After effectively releasing my psoas and getting treated by Andy after the events of Boxing Session #12: Back From Hell, I felt like today was going to be a great session despite the lack of sleep. I executed a decent warm up for my QL with the following QL Exercise
and I was genuinely feeling pretty great (no lower back pain or hip area spasms) during shadow boxing...until of course I felt a pop in my left lower leg and couldn't drive through it anymore. This is the second time I have strained this (what I believe to be) soleus area. Thankfully, it's definitely not an achilles tendon area kind of thing. I was jumping around fine just on Saturday and now this? 😡
Boxing Lessons
Rotate the Torso MORE on the Cross
Despite the soleus strain, I still covered a fair bit with Coach Jhay. A big focus of mine was really rotating my torso with my left cross. I mean, really, focusing on that back shoulder coming forward and the front one pulling back AND not just punching from the shoulder which is what I did last week to subsequently tweak my shoulder 💀 In the days preceding and after our last boxing session, it became clear to me that it had been years since I've needed to use any sort of rotational strength or trunk stability that wasn't back squats or deadlifts. Great static movements, but these recent issues I've been having have shone light on some weaknesses I need to address in my core area and overall trunk. All this bobbing, weaving, slipping, moving...well it's been a while for the old body.
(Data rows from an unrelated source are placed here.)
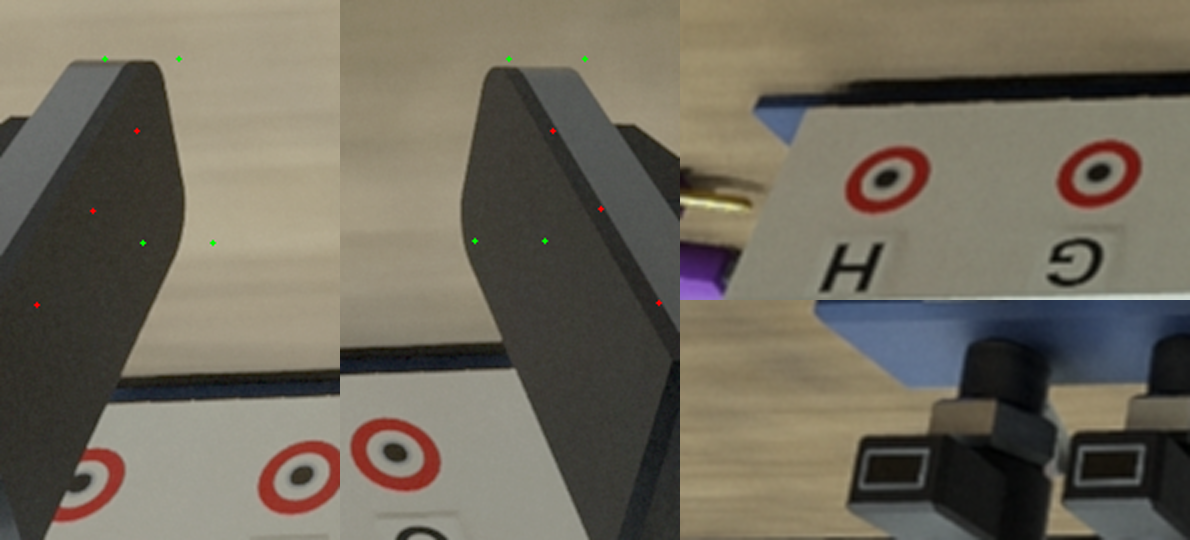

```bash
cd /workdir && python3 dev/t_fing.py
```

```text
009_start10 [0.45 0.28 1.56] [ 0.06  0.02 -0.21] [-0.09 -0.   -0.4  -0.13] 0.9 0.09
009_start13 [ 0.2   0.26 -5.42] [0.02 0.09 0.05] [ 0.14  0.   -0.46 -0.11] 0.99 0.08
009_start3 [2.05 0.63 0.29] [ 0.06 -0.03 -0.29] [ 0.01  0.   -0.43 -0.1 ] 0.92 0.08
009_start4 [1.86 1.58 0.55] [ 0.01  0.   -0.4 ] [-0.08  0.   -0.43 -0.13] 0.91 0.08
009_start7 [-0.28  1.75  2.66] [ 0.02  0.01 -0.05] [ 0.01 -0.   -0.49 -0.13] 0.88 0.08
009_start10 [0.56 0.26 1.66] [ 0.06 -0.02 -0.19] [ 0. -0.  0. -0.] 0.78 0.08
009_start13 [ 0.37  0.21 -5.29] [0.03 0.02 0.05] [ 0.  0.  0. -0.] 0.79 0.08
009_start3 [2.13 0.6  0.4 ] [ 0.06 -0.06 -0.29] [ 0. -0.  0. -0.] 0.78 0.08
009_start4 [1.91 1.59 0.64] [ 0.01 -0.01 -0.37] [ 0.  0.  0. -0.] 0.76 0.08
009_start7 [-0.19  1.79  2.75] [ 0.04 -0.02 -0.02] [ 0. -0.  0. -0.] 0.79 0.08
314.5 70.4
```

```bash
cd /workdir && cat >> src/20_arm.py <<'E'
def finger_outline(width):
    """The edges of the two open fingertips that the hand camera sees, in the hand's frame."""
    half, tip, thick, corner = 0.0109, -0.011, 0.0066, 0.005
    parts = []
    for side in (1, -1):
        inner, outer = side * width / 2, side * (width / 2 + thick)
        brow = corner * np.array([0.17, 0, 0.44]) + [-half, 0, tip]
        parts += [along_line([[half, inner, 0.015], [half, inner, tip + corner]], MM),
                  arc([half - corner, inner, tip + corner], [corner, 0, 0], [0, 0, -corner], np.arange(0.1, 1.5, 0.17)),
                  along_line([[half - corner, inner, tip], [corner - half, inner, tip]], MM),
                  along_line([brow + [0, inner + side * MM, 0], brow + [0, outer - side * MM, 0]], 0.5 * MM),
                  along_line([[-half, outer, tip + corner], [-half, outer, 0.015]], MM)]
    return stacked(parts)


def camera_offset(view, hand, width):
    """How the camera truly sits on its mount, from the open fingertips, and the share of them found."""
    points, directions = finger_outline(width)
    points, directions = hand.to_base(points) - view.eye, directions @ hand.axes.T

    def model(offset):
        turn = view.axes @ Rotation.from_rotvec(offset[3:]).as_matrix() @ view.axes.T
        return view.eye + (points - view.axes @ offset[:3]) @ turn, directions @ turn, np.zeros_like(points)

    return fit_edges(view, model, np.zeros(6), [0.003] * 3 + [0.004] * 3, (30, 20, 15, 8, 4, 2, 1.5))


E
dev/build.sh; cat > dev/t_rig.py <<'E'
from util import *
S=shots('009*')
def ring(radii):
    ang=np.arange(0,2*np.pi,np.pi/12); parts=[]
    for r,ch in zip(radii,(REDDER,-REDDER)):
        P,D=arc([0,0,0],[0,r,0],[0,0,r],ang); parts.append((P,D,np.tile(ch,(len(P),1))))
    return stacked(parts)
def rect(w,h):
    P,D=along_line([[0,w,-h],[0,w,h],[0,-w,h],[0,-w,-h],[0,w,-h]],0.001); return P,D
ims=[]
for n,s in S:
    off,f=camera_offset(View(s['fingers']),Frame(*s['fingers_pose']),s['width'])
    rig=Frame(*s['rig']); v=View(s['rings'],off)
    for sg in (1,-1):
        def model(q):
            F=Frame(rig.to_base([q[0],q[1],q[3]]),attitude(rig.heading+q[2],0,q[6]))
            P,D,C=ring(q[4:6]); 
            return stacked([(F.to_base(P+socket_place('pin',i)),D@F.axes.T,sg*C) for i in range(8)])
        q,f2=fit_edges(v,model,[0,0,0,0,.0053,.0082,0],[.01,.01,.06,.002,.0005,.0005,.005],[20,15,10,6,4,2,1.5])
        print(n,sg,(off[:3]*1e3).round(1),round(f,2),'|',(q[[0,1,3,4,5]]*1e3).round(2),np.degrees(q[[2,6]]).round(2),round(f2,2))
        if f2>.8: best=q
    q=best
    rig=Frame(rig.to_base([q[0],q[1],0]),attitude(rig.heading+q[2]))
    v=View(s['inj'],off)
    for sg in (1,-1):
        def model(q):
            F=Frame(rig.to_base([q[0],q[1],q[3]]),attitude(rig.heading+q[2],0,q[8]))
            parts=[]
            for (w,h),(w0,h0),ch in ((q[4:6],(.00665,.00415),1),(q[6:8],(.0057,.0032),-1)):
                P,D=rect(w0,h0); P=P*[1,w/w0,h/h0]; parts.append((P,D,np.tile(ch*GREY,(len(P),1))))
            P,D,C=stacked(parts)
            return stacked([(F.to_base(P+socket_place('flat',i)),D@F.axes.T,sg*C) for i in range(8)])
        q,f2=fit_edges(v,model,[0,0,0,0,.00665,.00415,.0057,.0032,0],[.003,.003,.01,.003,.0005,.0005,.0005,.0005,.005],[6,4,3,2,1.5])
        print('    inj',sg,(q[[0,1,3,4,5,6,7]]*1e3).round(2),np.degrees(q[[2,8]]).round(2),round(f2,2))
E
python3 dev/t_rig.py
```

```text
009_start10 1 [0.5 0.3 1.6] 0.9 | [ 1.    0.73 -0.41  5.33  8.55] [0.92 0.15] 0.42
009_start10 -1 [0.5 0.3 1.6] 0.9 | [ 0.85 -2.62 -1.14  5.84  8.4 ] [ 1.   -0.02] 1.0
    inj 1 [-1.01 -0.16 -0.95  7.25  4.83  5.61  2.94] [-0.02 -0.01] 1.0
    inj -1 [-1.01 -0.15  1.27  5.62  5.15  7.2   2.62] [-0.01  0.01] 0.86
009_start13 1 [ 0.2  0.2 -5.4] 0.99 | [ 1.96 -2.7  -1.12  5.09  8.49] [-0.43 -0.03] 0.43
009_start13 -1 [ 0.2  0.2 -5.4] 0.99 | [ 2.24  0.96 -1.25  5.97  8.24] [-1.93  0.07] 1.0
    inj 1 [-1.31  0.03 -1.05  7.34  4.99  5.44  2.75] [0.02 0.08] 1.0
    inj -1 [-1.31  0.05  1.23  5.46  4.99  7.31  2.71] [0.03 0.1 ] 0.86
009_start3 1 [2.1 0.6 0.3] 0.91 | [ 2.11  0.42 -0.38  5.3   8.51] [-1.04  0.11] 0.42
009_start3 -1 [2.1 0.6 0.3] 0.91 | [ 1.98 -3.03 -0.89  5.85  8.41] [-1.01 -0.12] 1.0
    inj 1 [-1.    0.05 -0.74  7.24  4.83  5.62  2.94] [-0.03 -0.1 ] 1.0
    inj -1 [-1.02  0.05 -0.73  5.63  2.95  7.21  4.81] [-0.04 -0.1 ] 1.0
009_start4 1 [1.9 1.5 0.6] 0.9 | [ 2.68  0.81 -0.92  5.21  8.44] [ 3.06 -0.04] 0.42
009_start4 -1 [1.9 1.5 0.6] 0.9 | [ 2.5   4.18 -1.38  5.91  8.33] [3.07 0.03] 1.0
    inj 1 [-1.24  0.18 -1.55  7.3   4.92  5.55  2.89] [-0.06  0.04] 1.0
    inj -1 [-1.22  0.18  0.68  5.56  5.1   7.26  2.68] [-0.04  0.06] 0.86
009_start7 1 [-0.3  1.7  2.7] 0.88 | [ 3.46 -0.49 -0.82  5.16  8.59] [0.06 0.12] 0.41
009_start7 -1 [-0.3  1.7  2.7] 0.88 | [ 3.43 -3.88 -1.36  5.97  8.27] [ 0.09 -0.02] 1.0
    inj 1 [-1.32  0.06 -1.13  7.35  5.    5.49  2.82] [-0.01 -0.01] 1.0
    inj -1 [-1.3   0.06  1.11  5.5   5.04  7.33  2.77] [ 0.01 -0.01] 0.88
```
Rotate the Torso MORE on Uppercuts
Same thing here. The left uppercut just feels awkward as hell and will continue to until the rotation of the torso feels more natural. Part of this is a mobility thing. My spine just isn't use to moving these ways. I will say though that despite lying down with some of the most serious muscle soreness I've had in a while, my body has honestly felt more athletic again. Well, as athletic that someone can feel that never was very athletic and minus all the tweaks 😅
Relax More on Jabs
Not every jab has to be a hard punch. Sometimes it's just a set up, a gauge of distance, or to simply keep restarting the OODA loop of your opponent. As an interesting side note, I have been falling down the rabbit hole of some Russian ideologies on boxing lately and relaxed punching seems to be one of it's tenants as well.
Relaxed Punches
Homework
Oblique Twist Wood Chopper
I did these and some cable crunches over the weekend but I could have rotated even more I believe. The point was to build some strength and mobility rotating through this range of motion that hopefully carries over to my boxing. I definitely felt like it did today so I'll be making this a regular staple for a while.
Time to Get Boxing Shoes/Boots?
After well over 2 years now (I think) in barefoot shoes, my ankles are pretty rock solid. I have no worries of rolling an ankle like I did 10s of times back in high school cross-country but maybe I'm still lacking some support in my lower leg? This reoccurring soleus strain, I'm pretty sure, just means they're weak as hell for the force I'm trying to generate 😅 but I think we take some baby steps and pick up some boxing shoes and keep the Vivobarefoots for walking and the weight room.
FRC Kneeling Calf Stretch PAILS & RAILS
Thanks Matt Christman for sending this kneeling calf stretch to help out with the rehab!